Saturday, February 8, 2014

Plan of action, at long last

We're now at the point where we should've been when Monkeyman was 3. When he was 2.5, his first line of blood tests came back normal. I almost want to add, unfortunately. Because if his white blood count was low then, maybe the pead would've followed up. But, it wasn't, and he was declared healthy and fine. And we were send on our happy ways.

So now, 3 years later, we're back at the same pead, after complaining about Monkeyman's tiredness at every visit, for every child that needed to see her. Obviously, it must've stuck with her. Because yesterday we took Monkeyman to see her, and before I could even tell her why we were there, she said "about his tiredness?". That was a very good start.

She looked at all his bloodtests of the past year (I requested the receptionist to get a hold of it for us before the visit, which she thankfully was able to). And she also read the cardiologist's report. In her opinion, we shouldn't worry about the heart at all. She felt that it's been ruled out as a cause, and we can relax about it.

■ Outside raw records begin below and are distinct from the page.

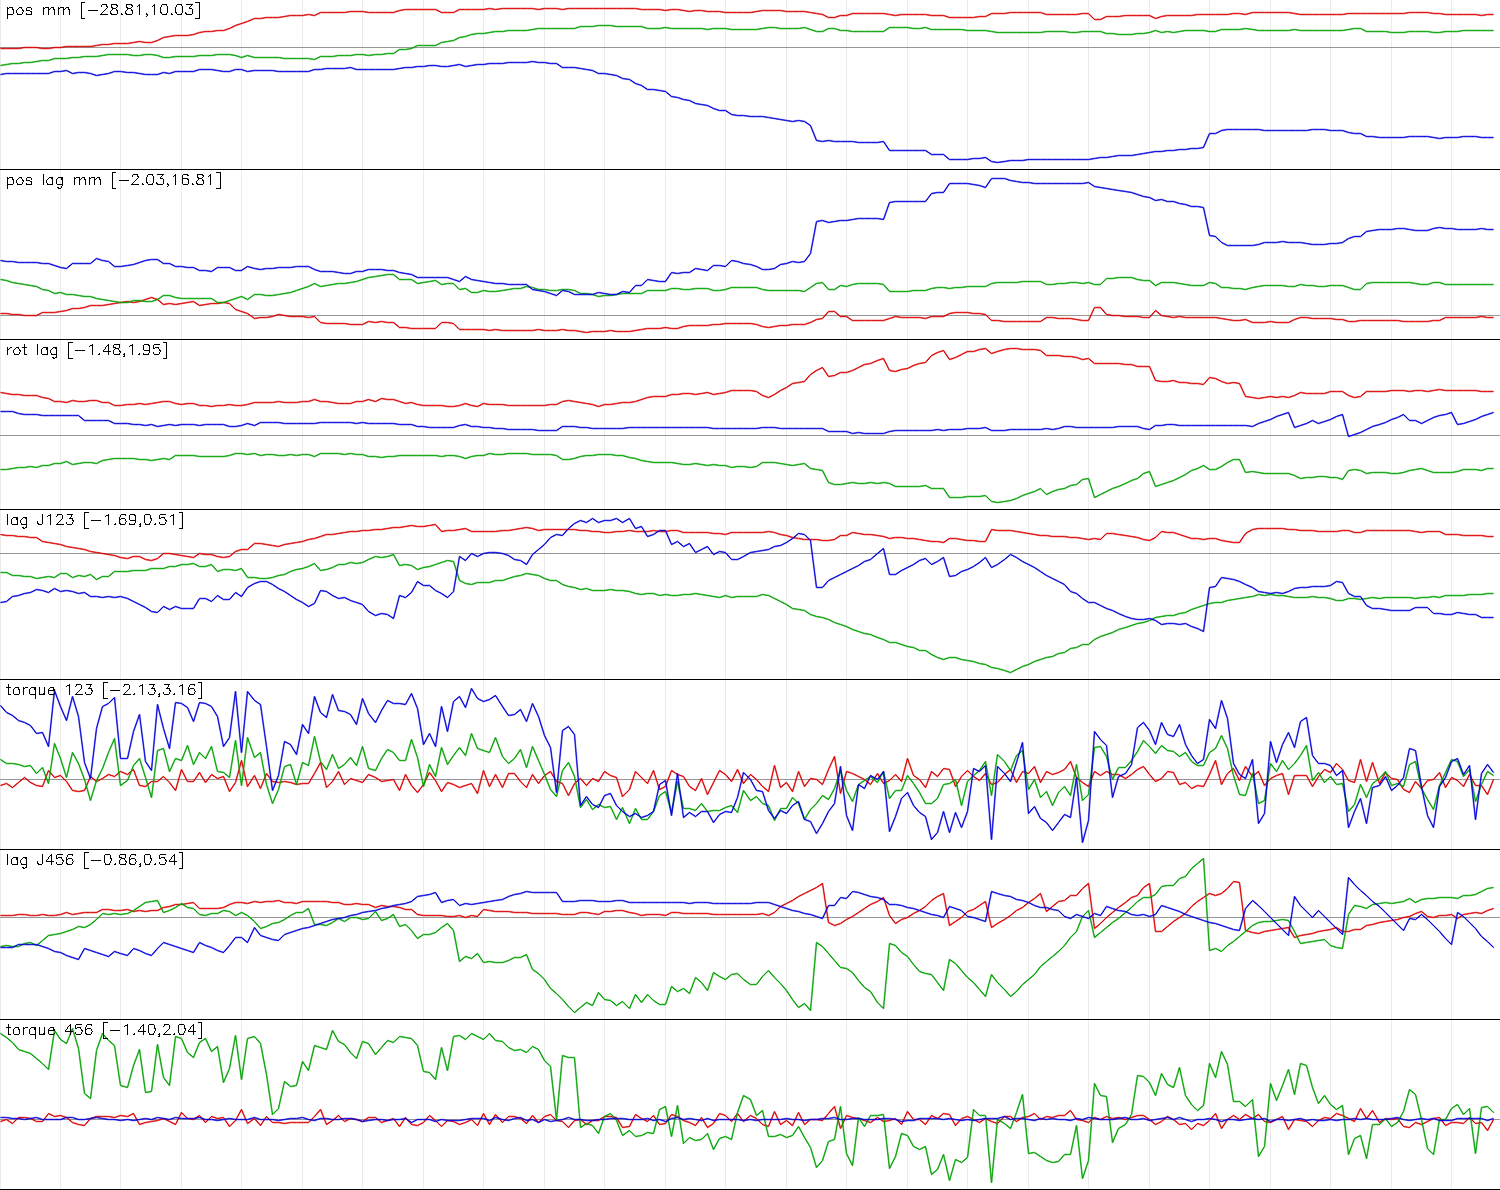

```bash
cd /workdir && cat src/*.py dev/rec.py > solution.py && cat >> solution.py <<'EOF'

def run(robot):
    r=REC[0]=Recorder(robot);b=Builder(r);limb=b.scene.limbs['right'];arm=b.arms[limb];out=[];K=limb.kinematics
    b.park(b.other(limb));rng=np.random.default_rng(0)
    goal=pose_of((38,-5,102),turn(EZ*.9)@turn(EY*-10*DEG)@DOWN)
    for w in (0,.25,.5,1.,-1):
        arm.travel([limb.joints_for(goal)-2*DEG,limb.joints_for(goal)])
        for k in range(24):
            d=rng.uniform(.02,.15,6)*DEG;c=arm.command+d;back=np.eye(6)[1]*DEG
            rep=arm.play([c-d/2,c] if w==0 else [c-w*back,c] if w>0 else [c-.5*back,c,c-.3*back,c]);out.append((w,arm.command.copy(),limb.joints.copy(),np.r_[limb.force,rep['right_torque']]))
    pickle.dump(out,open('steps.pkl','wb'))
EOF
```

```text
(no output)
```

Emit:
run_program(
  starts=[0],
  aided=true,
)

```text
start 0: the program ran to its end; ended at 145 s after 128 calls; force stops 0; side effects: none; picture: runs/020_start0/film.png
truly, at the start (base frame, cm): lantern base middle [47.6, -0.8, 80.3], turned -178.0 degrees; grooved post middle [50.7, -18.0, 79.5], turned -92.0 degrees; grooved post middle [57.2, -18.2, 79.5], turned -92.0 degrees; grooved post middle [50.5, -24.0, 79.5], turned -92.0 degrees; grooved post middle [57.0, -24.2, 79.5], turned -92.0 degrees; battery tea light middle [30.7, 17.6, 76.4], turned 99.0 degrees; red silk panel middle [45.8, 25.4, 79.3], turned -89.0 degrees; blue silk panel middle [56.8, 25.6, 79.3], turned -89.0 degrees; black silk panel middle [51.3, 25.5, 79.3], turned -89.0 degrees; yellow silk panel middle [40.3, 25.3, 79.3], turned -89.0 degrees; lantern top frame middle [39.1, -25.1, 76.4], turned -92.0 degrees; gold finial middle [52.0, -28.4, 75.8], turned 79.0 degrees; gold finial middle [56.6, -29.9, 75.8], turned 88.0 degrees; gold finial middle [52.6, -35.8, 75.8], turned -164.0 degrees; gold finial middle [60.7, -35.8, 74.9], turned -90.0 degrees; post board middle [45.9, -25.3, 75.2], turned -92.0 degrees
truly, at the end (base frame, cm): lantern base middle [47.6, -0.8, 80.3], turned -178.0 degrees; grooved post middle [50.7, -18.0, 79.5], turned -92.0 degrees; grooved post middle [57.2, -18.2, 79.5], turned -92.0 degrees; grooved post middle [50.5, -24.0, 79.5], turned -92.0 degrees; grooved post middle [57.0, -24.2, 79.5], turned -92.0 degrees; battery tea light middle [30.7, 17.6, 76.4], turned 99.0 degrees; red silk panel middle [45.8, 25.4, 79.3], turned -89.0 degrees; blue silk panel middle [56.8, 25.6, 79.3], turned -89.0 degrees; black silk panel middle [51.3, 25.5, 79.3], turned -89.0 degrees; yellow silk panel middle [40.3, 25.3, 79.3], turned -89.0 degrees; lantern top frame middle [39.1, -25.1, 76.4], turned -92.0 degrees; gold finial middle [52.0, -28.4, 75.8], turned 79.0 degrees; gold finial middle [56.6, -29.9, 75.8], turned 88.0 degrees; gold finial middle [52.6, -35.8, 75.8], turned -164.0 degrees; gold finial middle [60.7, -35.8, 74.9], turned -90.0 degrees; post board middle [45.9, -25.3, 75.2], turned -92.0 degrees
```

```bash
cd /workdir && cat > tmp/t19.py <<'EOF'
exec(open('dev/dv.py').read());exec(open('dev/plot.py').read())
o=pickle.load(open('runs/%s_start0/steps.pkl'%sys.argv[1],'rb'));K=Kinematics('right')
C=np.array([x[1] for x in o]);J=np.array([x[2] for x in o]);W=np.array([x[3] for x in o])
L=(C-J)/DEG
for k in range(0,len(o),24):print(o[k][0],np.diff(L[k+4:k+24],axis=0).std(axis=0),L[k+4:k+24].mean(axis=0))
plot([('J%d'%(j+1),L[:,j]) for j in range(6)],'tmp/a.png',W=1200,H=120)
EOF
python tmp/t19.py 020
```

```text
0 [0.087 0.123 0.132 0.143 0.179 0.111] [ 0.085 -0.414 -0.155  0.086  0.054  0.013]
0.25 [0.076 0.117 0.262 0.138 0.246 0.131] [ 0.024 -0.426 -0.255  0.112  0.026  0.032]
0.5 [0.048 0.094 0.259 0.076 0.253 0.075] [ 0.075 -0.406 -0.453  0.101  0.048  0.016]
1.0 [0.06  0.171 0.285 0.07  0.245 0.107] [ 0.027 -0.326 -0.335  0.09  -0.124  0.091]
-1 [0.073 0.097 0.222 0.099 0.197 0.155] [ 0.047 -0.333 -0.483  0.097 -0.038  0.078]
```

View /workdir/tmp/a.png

Just amazing, to think that 3 weeks ago, we believed our son is in heart failure. Only to now been told that he's just fine, nothing wrong, no heartfailure, no disease, no disfunction, no defect, no enlargement. Still just mind boggling. The mind shifts required of us is staggering.

Anyway, back at the pead visit. She had a good look at the 4 blood tests he had, in June, September, November and January. So it gives a real good picture of what's up. Which I believe we have the first cardiologist to thank for. Even if things went pearshaped with her recently, she did provide us with that. An excellent starting point.

Accordingly to the pead, his blood tests aren't as bad as we were led to believe. His neutrofils wasn't excessively low. And it wasn't consistently low. She also said there's no anaemia issues, and no clear picture of cancer. The transferrine is normal and it doesn't worry her at all that it was low the first 3 times. The only 2 things that worried her, was that his IgE was a tad low, and his lymphocytes were consistently low with every white blood count done.

The pead was uncertain how significant this could be, given his tiredness but lack of any other symptoms or regular infections. So she phoned a pathologist doctor and they decided on a plan of action together. Firstly, they're going to test his other immunity markers, IgA, IgG and IgM. As well as antibodies to some of his baby vaccines. They're also doing a CAST allergy test for food, inhalants, preservatives and colourants. Lastly, they're testing some autoimmune markers.

Once they've received all of these back, and of course depending if they find something or not, they'll do metabolic testing. This will happen over the next month(s), since some of the tests takes a while. And we haven't been able to take him yet, since for some reason, they don't do the CAST test on Fridays. So early Monday morning, before school, I'm taking him in. For his nth blood tests, poor thing. Thank goodness he is SO brave and tough about this.

I've started to research a little about consistently low lymphocytes, and what hit me right between the eyes, was that one of the causes as listed on numerous medical sites, could be DiGeorge anomaly. DiGeorge is the name given to Velo Cardio Facial Syndrome, or 22q11.2 deletion, when the child has low immunity function. Most syndromes/diseases/chromosomal abnormalities, have a list of features, that's split into major and minor. Usually, you have to have x number of major and x number of minor features, to be classified as having that syndrome/disease/etc. With 22q11.2 deletion, there's something like 189 features, with most of them listed as minor. There's only a few handfuls of major feautures. Like heart defects, cleft palate, psychiatric behavioural problems, learning disabilities, etc. Including in these, are also "Immune deficiency" listed. So it's one of the major features of the disease. If you have it, they call it the DiGeorge anomaly, on some sites.

The strange thing is that children with DiGeorge, are usually frequently ill with infections when they're little. Monkeyman isn't and hasn't been frequently ill. Quite the opposite. Like my other children, he's actually very healthy. Much healthier than the average kid. We would never have known about this low lymphocytes, if it wasn't for his persistant tiredness. So could it be that any of my other children might also have this? Is it something we need to consider and test for? I'm not sure. I think this is putting the cart in front of the horses. But, it has been interesting to read that some children with 22q11.2 syndrome, have consistently low lymphocytes. Just like Monkeyman. It definitely needs some more looking into. But for now, let's just see what his blood tests reveal.